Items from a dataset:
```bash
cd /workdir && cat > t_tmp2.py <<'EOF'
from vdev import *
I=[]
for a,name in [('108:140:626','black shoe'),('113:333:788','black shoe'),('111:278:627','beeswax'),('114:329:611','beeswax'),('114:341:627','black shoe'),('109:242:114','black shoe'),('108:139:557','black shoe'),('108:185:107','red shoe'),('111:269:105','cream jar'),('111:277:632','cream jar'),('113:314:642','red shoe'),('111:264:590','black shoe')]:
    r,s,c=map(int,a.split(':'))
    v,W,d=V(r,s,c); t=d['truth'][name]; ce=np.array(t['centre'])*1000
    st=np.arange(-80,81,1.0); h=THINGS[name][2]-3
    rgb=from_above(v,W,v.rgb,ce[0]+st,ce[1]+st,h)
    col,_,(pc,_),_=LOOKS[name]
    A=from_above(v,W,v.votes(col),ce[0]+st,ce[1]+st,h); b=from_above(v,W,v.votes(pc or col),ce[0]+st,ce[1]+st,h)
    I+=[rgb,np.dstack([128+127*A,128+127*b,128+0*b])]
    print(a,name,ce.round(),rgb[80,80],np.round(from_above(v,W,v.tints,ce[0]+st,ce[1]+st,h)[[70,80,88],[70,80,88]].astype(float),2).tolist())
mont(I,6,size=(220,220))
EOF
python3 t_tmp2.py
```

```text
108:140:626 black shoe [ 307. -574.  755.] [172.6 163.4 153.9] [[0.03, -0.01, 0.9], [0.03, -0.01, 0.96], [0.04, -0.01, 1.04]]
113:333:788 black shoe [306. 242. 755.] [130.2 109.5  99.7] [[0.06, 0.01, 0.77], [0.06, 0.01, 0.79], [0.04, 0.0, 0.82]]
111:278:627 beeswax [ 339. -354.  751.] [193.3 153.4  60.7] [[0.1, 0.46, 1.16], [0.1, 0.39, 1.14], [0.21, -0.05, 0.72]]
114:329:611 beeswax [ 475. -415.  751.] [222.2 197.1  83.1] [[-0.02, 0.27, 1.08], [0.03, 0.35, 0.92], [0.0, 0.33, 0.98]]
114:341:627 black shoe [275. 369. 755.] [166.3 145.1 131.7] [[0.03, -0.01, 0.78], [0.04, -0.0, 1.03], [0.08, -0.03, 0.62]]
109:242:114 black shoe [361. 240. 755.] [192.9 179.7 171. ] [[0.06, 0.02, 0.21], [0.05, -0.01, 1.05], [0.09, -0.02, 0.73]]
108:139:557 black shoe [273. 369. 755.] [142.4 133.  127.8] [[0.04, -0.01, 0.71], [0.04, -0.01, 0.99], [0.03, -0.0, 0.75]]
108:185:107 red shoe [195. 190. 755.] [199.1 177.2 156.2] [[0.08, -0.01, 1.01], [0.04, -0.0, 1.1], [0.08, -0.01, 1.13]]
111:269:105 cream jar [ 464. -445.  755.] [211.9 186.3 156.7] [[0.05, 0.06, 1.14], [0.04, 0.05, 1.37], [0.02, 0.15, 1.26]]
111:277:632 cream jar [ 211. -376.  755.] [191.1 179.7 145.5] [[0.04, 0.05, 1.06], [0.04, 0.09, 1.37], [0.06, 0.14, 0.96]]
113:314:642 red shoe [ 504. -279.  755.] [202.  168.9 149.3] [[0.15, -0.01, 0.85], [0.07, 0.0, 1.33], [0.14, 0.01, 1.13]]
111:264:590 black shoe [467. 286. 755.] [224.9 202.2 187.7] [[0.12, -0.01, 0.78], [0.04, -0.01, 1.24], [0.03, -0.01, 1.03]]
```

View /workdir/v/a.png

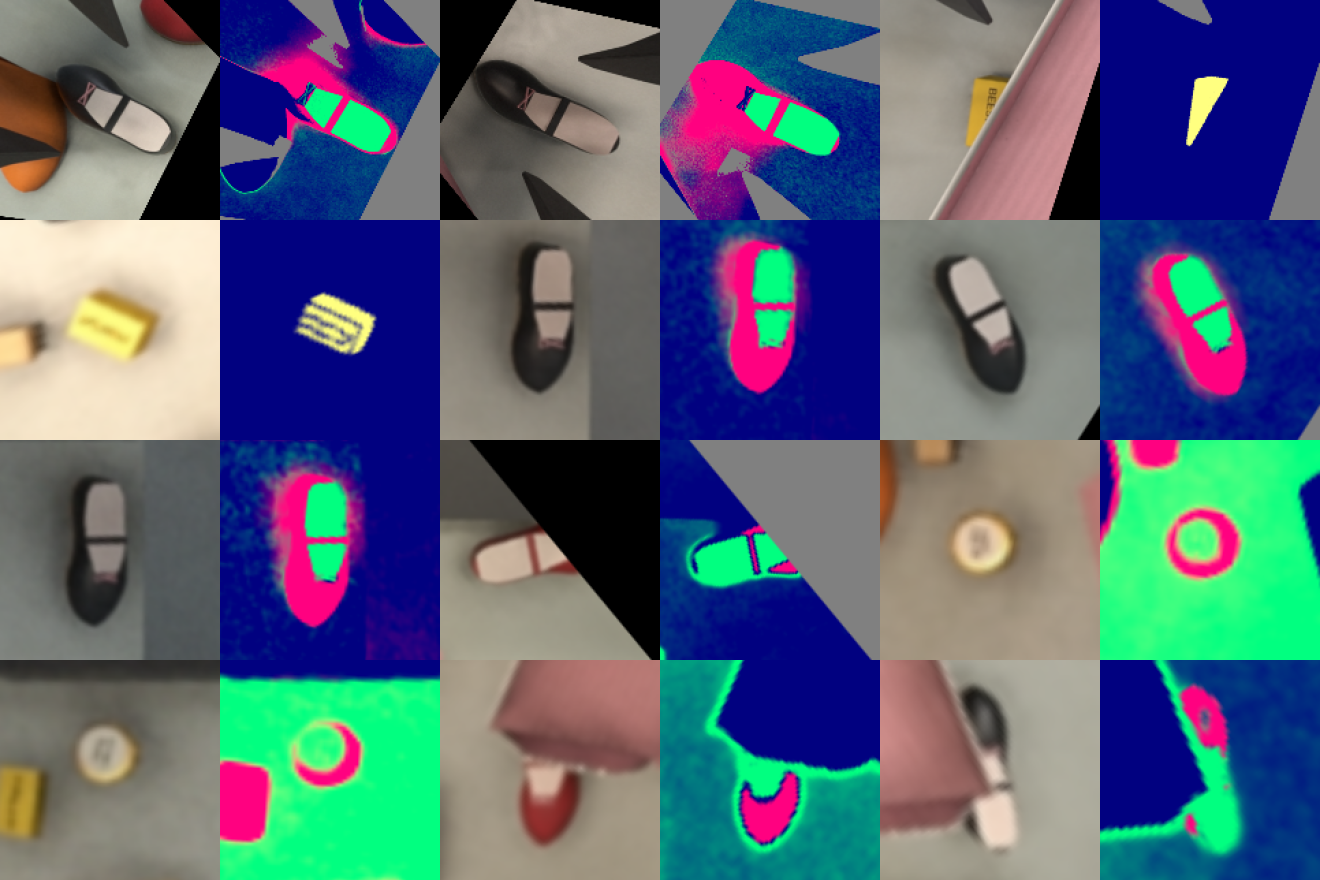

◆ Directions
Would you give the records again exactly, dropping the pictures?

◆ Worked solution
```bash
cd /workdir && cat > t_tmp2.py <<'EOF'
from vdev import *
I=[]
for a,name in [('108:140:626','black shoe'),('113:333:788','black shoe'),('111:278:627','beeswax'),('114:329:611','beeswax'),('114:341:627','black shoe'),('109:242:114','black shoe'),('108:139:557','black shoe'),('108:185:107','red shoe'),('111:269:105','cream jar'),('111:277:632','cream jar'),('113:314:642','red shoe'),('111:264:590','black shoe')]:
    r,s,c=map(int,a.split(':'))
    v,W,d=V(r,s,c); t=d['truth'][name]; ce=np.array(t['centre'])*1000
    st=np.arange(-80,81,1.0); h=THINGS[name][2]-3
    rgb=from_above(v,W,v.rgb,ce[0]+st,ce[1]+st,h)
    col,_,(pc,_),_=LOOKS[name]
    A=from_above(v,W,v.votes(col),ce[0]+st,ce[1]+st,h); b=from_above(v,W,v.votes(pc or col),ce[0]+st,ce[1]+st,h)
    I+=[rgb,np.dstack([128+127*A,128+127*b,128+0*b])]
    print(a,name,ce.round(),rgb[80,80],np.round(from_above(v,W,v.tints,ce[0]+st,ce[1]+st,h)[[70,80,88],[70,80,88]].astype(float),2).tolist())
mont(I,6,size=(220,220))
EOF
python3 t_tmp2.py
```

```text
108:140:626 black shoe [ 307. -574.  755.] [172.6 163.4 153.9] [[0.03, -0.01, 0.9], [0.03, -0.01, 0.96], [0.04, -0.01, 1.04]]
113:333:788 black shoe [306. 242. 755.] [130.2 109.5  99.7] [[0.06, 0.01, 0.77], [0.06, 0.01, 0.79], [0.04, 0.0, 0.82]]
111:278:627 beeswax [ 339. -354.  751.] [193.3 153.4  60.7] [[0.1, 0.46, 1.16], [0.1, 0.39, 1.14], [0.21, -0.05, 0.72]]
114:329:611 beeswax [ 475. -415.  751.] [222.2 197.1  83.1] [[-0.02, 0.27, 1.08], [0.03, 0.35, 0.92], [0.0, 0.33, 0.98]]
114:341:627 black shoe [275. 369. 755.] [166.3 145.1 131.7] [[0.03, -0.01, 0.78], [0.04, -0.0, 1.03], [0.08, -0.03, 0.62]]
109:242:114 black shoe [361. 240. 755.] [192.9 179.7 171. ] [[0.06, 0.02, 0.21], [0.05, -0.01, 1.05], [0.09, -0.02, 0.73]]
108:139:557 black shoe [273. 369. 755.] [142.4 133.  127.8] [[0.04, -0.01, 0.71], [0.04, -0.01, 0.99], [0.03, -0.0, 0.75]]
108:185:107 red shoe [195. 190. 755.] [199.1 177.2 156.2] [[0.08, -0.01, 1.01], [0.04, -0.0, 1.1], [0.08, -0.01, 1.13]]
111:269:105 cream jar [ 464. -445.  755.] [211.9 186.3 156.7] [[0.05, 0.06, 1.14], [0.04, 0.05, 1.37], [0.02, 0.15, 1.26]]
111:277:632 cream jar [ 211. -376.  755.] [191.1 179.7 145.5] [[0.04, 0.05, 1.06], [0.04, 0.09, 1.37], [0.06, 0.14, 0.96]]
113:314:642 red shoe [ 504. -279.  755.] [202.  168.9 149.3] [[0.15, -0.01, 0.85], [0.07, 0.0, 1.33], [0.14, 0.01, 1.13]]
111:264:590 black shoe [467. 286. 755.] [224.9 202.2 187.7] [[0.12, -0.01, 0.78], [0.04, -0.01, 1.24], [0.03, -0.01, 1.03]]
```

View /workdir/v/a.png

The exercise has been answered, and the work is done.